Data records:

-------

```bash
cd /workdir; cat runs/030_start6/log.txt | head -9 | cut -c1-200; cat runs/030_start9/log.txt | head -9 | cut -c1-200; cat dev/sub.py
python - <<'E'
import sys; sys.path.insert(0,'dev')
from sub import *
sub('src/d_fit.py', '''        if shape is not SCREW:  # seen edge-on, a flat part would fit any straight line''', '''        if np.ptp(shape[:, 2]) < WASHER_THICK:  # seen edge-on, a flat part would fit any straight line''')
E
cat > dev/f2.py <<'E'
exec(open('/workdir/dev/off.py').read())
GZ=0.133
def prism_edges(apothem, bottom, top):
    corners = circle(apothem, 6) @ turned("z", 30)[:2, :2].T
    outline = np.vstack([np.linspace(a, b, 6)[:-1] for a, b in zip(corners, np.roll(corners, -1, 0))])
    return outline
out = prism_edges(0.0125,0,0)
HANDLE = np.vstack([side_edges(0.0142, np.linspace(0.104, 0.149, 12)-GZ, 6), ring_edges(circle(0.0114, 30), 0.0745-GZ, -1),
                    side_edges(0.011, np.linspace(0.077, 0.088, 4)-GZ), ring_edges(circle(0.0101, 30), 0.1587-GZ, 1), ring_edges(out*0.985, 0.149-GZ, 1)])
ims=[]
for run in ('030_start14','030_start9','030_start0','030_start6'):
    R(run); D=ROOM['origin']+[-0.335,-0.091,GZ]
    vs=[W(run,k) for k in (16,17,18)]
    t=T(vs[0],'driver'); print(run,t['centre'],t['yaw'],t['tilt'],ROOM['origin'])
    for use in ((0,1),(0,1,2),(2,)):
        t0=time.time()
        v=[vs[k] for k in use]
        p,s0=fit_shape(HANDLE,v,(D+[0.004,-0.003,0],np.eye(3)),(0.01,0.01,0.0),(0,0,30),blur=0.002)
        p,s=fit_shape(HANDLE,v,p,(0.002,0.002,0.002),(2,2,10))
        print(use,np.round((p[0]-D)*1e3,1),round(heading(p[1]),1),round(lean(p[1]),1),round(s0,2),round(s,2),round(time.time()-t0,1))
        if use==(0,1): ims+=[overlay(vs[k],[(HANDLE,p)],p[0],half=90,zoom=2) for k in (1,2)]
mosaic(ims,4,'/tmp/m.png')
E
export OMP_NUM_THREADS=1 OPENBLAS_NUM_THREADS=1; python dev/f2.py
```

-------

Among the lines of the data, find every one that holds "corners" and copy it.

    corners = circle(apothem, 6) @ turned("z", 30)[:2, :2].T
    outline = np.vstack([np.linspace(a, b, 6)[:-1] for a, b in zip(corners, np.roll(corners, -1, 0))])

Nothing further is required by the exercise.